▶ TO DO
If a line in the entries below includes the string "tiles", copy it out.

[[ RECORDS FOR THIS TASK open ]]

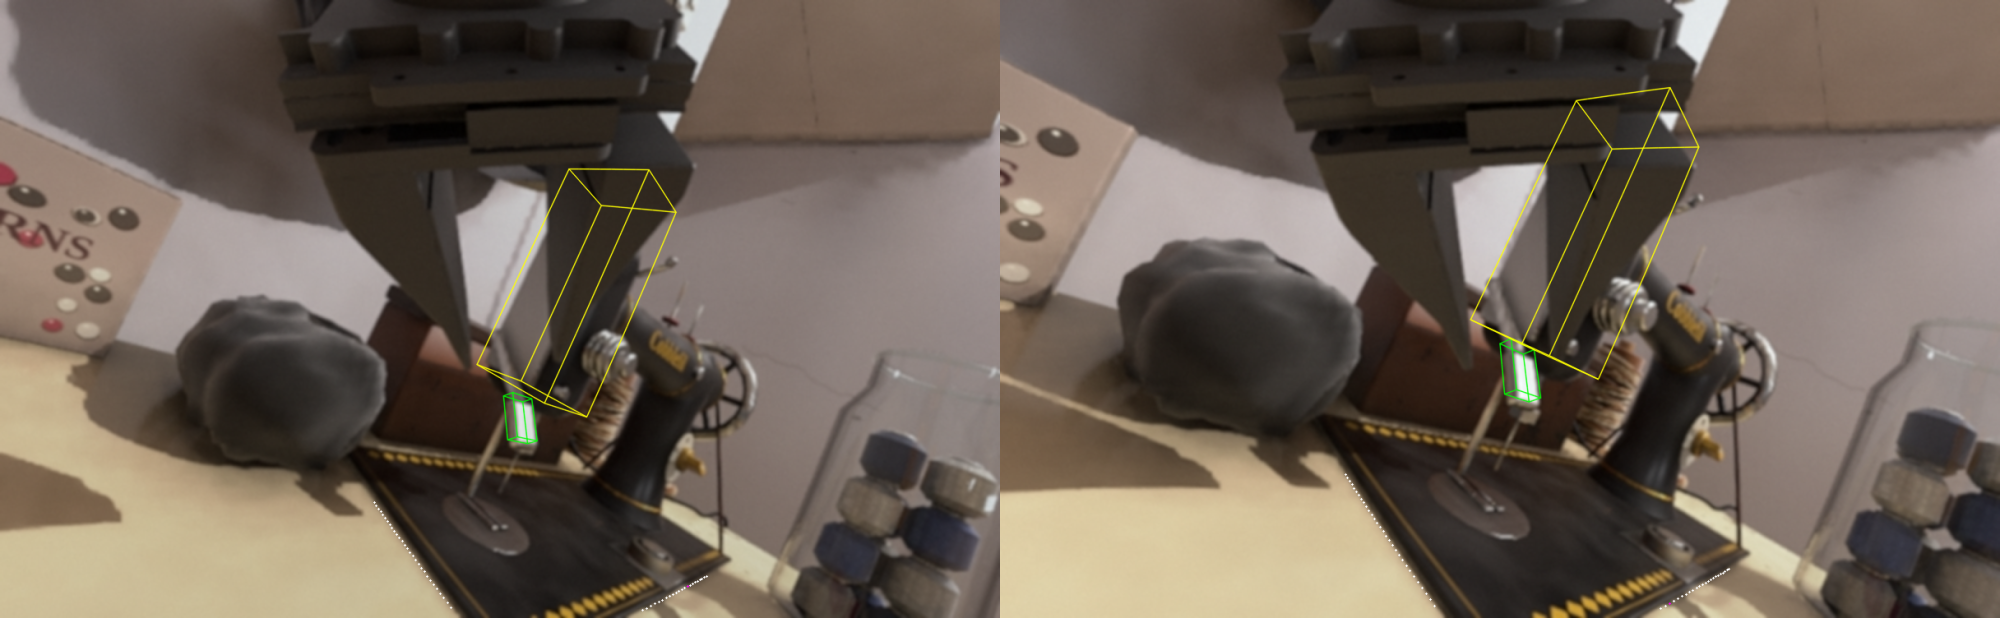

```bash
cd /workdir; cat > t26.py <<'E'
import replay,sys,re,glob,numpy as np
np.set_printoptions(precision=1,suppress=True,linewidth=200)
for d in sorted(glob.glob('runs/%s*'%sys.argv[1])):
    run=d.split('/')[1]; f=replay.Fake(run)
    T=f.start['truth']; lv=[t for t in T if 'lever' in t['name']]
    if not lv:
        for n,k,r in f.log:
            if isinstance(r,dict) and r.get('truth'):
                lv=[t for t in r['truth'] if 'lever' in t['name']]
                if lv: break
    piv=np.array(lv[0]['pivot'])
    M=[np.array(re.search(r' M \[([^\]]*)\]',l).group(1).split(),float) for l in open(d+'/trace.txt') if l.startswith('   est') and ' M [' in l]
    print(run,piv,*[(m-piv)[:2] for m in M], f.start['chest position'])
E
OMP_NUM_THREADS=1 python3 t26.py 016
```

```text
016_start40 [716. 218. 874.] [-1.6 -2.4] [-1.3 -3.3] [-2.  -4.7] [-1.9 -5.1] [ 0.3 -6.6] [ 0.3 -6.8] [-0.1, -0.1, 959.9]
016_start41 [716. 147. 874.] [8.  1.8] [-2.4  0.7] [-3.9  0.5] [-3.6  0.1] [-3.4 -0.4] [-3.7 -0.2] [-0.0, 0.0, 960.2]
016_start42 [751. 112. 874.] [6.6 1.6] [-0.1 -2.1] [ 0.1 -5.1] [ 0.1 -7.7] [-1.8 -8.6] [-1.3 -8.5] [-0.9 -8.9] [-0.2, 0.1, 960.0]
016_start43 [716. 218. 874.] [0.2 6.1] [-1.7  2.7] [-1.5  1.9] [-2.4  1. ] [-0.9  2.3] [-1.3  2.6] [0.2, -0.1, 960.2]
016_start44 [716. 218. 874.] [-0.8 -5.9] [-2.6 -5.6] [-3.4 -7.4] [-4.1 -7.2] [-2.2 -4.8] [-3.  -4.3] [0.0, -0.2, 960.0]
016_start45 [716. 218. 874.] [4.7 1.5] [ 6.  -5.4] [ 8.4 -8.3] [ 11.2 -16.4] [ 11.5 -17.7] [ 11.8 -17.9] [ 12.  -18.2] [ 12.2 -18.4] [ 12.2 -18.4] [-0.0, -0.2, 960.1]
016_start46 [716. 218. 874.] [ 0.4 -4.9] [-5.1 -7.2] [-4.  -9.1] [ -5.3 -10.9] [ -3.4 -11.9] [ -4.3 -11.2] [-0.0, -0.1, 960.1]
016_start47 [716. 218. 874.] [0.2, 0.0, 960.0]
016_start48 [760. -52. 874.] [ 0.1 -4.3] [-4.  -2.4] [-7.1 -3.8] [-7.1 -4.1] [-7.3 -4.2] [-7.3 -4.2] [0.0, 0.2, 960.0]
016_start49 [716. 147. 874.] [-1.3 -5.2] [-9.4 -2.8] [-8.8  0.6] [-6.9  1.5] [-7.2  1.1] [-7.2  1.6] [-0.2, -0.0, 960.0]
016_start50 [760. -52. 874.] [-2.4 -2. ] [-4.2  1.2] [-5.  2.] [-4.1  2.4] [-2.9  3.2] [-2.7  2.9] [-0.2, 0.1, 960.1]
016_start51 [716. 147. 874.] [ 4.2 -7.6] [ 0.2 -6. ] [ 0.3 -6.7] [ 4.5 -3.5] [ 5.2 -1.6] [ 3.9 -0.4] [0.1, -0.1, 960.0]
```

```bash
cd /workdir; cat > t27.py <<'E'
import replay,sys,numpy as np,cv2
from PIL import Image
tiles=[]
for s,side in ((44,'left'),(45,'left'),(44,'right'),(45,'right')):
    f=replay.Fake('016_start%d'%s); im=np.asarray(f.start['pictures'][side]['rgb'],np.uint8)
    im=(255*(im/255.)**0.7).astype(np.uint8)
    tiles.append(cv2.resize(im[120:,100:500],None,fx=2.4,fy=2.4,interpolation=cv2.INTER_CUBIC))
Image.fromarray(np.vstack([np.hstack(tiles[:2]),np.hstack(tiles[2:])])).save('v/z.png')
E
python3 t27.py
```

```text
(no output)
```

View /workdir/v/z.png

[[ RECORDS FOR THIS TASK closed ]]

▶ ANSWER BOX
tiles=[]
    tiles.append(cv2.resize(im[120:,100:500],None,fx=2.4,fy=2.4,interpolation=cv2.INTER_CUBIC))
Image.fromarray(np.vstack([np.hstack(tiles[:2]),np.hstack(tiles[2:])])).save('v/z.png')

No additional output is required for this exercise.